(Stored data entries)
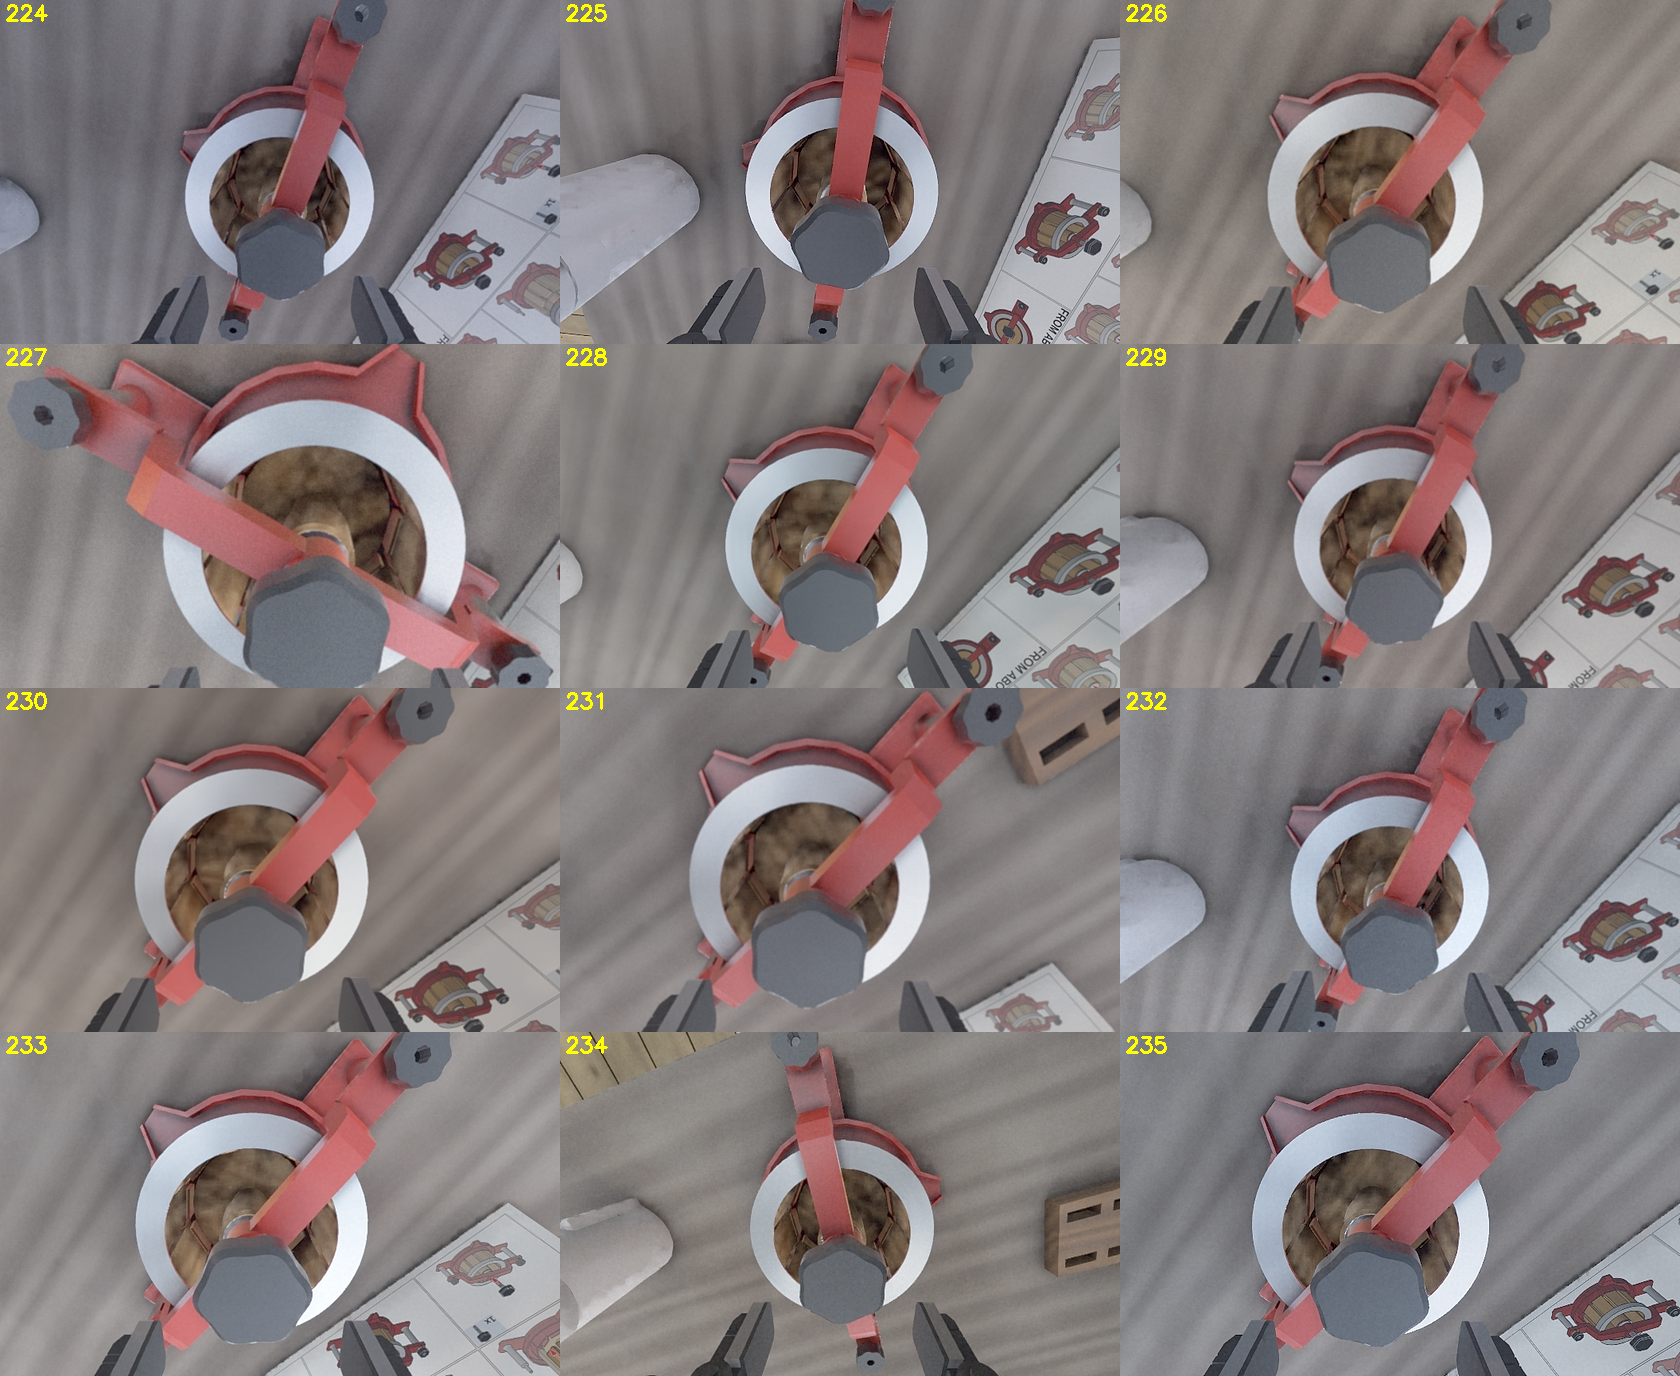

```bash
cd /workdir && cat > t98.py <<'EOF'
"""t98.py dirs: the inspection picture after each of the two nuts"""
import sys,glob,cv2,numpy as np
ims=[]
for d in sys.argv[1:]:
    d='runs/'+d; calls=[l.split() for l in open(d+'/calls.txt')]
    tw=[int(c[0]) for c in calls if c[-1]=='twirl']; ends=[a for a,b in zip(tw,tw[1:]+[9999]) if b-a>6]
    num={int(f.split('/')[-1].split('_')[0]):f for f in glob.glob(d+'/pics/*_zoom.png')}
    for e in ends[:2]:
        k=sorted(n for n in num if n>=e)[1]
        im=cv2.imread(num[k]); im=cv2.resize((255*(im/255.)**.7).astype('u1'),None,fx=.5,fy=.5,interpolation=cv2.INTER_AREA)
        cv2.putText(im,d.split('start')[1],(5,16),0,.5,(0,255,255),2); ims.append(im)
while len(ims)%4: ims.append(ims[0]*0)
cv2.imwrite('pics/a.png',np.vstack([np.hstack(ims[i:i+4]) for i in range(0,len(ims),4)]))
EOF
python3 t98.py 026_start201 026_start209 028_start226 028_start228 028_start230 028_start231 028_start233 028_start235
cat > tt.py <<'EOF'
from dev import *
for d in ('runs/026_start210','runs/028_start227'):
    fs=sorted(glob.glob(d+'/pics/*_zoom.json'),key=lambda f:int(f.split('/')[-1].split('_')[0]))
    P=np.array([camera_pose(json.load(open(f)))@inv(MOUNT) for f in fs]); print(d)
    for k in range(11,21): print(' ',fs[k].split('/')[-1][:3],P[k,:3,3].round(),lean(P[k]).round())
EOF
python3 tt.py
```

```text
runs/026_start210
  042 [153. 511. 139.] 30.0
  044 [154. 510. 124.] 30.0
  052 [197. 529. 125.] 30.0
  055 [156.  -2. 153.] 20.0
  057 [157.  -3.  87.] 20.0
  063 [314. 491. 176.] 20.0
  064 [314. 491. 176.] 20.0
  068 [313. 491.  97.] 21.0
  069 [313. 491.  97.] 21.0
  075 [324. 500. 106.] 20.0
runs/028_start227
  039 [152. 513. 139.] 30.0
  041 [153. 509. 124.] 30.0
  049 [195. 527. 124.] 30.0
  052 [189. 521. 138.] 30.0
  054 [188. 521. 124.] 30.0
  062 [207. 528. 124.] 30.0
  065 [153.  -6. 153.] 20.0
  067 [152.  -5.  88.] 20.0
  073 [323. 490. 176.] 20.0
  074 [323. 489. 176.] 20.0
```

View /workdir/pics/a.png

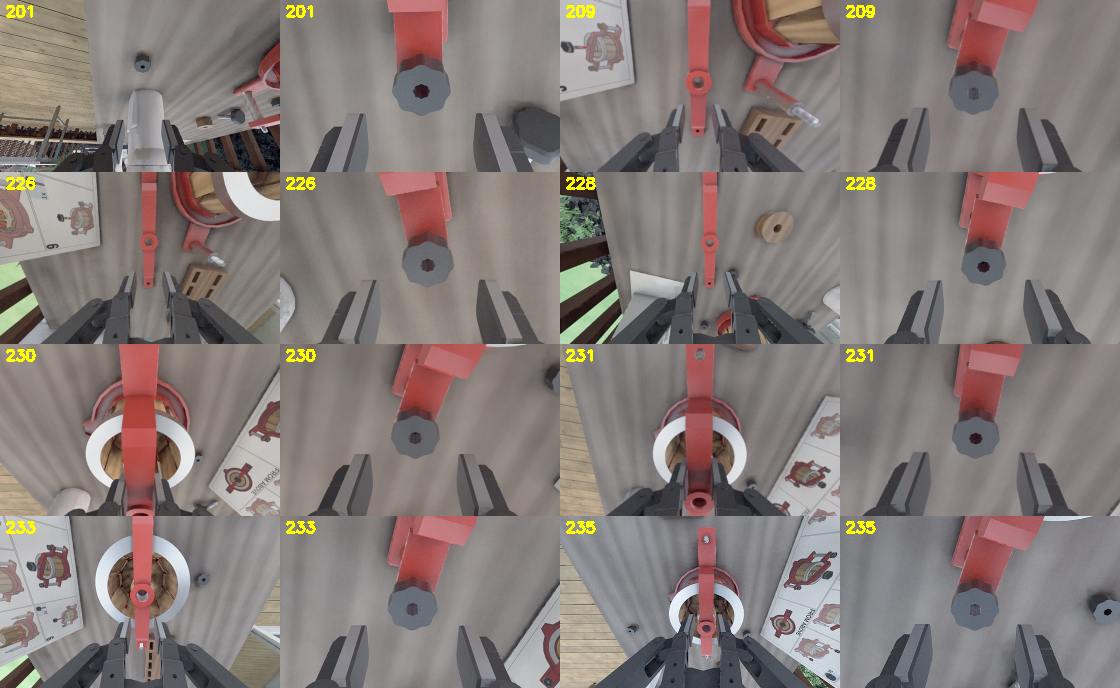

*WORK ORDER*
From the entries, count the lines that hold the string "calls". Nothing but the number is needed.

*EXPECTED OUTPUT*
2